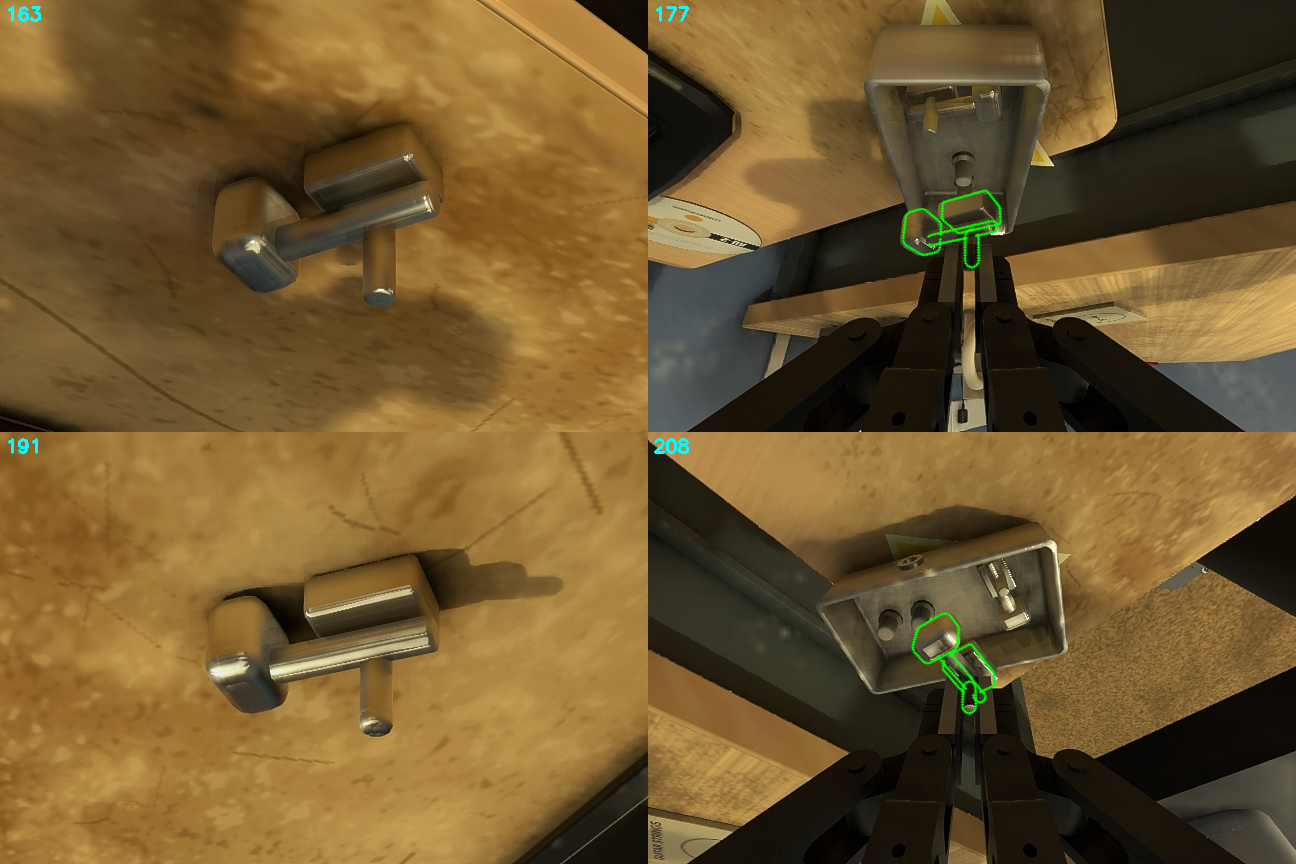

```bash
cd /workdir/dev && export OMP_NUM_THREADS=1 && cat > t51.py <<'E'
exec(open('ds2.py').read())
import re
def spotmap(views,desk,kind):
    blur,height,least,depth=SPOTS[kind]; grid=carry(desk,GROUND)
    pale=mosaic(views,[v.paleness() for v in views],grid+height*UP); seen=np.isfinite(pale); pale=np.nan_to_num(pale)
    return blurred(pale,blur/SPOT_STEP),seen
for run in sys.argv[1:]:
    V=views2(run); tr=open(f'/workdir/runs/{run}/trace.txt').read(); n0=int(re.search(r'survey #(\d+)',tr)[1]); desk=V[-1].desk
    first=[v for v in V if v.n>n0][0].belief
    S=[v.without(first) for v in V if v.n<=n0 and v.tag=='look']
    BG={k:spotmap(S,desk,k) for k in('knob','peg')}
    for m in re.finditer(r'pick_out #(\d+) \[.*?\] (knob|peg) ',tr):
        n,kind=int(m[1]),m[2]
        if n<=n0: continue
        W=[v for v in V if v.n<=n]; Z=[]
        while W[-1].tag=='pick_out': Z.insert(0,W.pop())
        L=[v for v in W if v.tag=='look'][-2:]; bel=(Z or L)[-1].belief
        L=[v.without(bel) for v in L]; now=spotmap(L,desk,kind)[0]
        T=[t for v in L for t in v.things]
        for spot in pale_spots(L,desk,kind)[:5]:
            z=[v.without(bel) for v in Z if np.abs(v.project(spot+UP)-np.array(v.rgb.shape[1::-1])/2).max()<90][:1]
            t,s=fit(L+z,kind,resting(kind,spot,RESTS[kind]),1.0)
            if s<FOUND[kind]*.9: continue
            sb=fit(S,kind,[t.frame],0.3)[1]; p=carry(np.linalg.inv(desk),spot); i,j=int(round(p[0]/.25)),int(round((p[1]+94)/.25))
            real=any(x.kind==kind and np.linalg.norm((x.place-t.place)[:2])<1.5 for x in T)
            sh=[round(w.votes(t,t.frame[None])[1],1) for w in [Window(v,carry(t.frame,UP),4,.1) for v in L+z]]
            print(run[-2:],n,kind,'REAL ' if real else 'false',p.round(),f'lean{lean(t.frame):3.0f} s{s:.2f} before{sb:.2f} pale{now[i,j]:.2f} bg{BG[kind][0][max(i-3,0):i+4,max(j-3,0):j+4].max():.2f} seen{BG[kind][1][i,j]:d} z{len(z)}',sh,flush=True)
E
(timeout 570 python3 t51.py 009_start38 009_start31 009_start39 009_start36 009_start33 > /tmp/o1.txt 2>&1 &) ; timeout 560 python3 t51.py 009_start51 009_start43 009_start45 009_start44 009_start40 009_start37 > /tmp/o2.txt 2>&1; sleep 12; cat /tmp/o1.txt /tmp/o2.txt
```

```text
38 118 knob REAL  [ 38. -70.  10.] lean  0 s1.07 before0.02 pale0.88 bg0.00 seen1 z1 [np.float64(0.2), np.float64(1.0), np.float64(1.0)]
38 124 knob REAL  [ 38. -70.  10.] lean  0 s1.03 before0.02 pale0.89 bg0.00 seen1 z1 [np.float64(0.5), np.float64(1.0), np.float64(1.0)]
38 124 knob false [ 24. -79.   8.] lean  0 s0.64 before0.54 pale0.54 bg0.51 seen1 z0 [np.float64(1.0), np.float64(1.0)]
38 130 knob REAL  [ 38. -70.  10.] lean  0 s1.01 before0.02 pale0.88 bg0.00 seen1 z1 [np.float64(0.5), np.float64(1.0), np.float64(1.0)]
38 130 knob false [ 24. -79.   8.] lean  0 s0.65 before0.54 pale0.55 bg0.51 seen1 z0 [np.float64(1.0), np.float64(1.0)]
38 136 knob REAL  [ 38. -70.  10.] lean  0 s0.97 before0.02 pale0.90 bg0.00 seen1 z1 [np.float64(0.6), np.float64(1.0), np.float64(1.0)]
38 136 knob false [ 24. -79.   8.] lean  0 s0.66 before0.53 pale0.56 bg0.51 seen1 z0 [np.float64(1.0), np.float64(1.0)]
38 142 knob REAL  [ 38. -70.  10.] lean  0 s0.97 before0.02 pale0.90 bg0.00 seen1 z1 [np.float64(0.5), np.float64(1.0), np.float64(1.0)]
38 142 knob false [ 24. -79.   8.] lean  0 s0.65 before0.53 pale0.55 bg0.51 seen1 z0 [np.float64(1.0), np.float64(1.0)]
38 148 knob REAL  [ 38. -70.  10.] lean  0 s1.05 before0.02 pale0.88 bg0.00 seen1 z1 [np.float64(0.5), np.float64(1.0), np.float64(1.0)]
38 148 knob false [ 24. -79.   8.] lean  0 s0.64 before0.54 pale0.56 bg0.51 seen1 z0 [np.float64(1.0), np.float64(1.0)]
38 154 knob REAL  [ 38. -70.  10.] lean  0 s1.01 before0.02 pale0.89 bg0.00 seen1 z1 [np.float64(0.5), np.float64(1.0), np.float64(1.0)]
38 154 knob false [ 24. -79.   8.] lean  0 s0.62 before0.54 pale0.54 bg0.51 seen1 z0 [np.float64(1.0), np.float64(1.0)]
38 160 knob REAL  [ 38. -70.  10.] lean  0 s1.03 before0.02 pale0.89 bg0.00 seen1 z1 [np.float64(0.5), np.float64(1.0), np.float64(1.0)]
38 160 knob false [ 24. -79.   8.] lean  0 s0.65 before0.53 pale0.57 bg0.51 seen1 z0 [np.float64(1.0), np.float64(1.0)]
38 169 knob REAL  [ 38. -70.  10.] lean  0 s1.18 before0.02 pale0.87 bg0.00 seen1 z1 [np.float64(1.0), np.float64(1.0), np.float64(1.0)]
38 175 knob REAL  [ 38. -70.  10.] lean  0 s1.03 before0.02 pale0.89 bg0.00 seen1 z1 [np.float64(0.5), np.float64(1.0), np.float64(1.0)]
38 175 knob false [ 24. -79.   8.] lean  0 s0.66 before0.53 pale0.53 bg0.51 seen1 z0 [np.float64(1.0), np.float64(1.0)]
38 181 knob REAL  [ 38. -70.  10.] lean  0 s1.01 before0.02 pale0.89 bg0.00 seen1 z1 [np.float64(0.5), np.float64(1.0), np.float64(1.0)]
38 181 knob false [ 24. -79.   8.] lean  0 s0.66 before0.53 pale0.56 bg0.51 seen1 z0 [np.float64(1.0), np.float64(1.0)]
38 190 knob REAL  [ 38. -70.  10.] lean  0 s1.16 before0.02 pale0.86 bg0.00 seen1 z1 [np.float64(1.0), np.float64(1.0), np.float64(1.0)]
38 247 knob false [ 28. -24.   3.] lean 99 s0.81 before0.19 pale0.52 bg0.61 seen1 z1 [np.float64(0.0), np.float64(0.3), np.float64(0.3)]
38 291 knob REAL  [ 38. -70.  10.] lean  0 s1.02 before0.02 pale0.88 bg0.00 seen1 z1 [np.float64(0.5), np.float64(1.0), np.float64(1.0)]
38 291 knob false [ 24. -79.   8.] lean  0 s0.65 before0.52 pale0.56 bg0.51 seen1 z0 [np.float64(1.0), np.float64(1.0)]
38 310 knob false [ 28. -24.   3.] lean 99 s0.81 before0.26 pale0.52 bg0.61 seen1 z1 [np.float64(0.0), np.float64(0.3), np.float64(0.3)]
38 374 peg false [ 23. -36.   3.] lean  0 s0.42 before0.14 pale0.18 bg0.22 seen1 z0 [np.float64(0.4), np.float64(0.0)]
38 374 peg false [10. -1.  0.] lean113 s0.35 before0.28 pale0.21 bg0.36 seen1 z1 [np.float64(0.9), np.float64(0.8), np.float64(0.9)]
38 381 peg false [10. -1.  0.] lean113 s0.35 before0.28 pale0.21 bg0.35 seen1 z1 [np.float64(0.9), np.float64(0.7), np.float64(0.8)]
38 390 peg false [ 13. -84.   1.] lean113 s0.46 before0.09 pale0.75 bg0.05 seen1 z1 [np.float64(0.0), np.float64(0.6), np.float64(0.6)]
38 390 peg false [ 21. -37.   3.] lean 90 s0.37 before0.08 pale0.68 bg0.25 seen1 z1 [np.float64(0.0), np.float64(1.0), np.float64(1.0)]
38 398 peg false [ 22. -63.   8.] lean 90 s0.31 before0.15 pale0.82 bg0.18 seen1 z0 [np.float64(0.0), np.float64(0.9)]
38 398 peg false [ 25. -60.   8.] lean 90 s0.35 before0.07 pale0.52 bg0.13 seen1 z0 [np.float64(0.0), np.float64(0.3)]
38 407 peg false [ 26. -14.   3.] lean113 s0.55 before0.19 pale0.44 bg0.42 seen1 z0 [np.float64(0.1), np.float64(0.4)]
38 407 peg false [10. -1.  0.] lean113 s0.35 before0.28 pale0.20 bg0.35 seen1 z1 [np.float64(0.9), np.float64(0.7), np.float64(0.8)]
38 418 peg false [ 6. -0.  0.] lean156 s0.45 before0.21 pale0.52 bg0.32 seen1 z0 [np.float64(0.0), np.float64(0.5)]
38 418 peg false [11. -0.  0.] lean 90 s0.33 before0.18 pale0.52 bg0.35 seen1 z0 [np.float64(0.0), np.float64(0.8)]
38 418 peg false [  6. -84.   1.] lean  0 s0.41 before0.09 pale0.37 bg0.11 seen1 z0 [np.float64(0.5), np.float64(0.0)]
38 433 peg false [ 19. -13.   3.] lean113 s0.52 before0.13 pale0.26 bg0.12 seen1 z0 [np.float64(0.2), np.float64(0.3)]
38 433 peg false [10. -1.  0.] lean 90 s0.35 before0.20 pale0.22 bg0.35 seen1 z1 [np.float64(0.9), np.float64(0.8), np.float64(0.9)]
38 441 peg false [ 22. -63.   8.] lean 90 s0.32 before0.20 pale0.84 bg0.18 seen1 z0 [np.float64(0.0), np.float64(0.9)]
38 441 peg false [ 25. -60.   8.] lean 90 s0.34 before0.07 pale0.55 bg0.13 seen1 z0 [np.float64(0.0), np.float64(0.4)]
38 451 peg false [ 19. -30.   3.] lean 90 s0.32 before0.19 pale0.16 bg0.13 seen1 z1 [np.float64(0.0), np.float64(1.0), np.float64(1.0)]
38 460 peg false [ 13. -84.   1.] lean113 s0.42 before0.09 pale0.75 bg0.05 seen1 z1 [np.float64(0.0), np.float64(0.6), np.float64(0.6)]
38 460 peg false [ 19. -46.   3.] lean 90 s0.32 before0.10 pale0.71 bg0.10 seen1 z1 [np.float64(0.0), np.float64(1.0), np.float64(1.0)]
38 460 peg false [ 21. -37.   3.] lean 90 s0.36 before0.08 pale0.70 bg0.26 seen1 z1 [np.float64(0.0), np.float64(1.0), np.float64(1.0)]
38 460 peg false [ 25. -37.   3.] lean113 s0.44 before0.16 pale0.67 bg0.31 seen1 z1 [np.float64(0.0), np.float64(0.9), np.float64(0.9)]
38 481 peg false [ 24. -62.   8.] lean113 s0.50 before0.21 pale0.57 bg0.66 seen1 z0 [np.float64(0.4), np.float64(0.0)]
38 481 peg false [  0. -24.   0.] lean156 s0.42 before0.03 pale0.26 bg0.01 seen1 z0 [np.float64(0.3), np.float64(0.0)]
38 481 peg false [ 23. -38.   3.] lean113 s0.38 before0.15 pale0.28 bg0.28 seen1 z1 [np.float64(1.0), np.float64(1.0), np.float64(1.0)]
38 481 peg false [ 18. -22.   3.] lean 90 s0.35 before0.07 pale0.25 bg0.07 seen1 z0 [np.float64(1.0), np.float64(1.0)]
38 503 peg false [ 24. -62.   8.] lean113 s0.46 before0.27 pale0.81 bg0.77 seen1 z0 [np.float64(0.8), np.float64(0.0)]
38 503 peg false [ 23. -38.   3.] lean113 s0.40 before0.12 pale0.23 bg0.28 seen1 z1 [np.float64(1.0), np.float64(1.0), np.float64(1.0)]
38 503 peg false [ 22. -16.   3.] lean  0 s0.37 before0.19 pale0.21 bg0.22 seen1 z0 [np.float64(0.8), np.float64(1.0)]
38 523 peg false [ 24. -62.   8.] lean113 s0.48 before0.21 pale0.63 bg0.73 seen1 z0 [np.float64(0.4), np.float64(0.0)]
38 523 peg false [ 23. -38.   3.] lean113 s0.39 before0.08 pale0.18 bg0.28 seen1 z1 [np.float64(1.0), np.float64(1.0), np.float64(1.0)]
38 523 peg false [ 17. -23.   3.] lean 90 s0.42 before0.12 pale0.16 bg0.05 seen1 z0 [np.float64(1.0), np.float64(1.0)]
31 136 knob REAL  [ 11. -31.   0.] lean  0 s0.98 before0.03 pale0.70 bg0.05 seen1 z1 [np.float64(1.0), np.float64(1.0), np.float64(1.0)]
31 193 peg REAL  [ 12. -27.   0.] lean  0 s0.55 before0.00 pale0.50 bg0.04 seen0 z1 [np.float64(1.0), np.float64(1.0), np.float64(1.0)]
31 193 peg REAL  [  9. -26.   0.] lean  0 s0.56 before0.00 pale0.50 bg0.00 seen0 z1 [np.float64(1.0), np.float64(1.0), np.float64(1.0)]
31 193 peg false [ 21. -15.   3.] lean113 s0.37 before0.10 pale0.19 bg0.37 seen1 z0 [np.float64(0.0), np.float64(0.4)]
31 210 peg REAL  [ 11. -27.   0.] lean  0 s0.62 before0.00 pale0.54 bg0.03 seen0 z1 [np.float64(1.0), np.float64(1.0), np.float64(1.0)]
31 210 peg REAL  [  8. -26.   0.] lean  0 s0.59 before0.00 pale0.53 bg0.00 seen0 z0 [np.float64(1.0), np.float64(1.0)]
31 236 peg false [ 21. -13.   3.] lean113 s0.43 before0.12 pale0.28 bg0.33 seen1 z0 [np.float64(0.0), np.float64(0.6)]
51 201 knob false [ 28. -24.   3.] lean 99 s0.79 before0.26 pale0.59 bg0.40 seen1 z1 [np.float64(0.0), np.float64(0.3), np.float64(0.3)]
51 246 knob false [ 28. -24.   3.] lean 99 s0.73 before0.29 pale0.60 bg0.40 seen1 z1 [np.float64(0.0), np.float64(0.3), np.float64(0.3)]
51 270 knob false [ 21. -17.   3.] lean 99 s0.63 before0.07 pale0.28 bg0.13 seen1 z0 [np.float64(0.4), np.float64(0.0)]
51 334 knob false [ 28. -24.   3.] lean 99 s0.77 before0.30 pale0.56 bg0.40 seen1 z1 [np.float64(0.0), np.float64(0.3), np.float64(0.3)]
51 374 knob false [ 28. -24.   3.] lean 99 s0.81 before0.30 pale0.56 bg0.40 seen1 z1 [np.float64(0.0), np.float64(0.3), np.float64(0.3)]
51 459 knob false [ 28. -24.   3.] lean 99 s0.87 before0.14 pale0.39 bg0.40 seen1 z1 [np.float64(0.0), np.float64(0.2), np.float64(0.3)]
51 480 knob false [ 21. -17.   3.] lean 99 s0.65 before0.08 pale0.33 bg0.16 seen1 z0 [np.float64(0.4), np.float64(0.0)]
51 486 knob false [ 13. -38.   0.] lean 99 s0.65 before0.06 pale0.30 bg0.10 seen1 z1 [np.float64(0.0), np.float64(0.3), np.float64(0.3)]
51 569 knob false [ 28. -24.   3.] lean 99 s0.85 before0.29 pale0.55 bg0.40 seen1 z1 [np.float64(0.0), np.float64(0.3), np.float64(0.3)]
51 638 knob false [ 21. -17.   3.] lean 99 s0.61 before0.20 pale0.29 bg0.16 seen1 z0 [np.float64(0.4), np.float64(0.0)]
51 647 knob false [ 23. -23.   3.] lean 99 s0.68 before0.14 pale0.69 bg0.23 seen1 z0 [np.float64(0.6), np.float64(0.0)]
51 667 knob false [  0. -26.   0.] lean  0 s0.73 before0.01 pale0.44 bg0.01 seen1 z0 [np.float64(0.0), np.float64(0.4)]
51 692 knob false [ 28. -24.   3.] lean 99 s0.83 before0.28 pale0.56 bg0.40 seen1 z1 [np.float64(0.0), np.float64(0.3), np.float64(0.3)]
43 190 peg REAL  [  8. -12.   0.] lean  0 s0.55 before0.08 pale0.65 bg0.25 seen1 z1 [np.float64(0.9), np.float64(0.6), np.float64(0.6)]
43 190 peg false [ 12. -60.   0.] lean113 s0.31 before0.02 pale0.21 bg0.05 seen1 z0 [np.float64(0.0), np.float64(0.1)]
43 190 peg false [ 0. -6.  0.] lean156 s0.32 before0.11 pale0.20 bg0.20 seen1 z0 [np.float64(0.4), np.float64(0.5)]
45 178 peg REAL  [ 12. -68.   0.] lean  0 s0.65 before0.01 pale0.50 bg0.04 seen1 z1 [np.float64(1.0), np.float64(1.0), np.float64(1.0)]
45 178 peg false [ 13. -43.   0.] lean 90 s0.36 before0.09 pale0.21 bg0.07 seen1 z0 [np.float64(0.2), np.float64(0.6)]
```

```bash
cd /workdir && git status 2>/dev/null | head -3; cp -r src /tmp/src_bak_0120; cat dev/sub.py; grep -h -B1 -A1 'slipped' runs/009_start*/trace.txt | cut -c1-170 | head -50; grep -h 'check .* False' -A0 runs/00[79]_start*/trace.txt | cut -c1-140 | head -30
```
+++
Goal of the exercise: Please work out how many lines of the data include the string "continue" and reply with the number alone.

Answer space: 2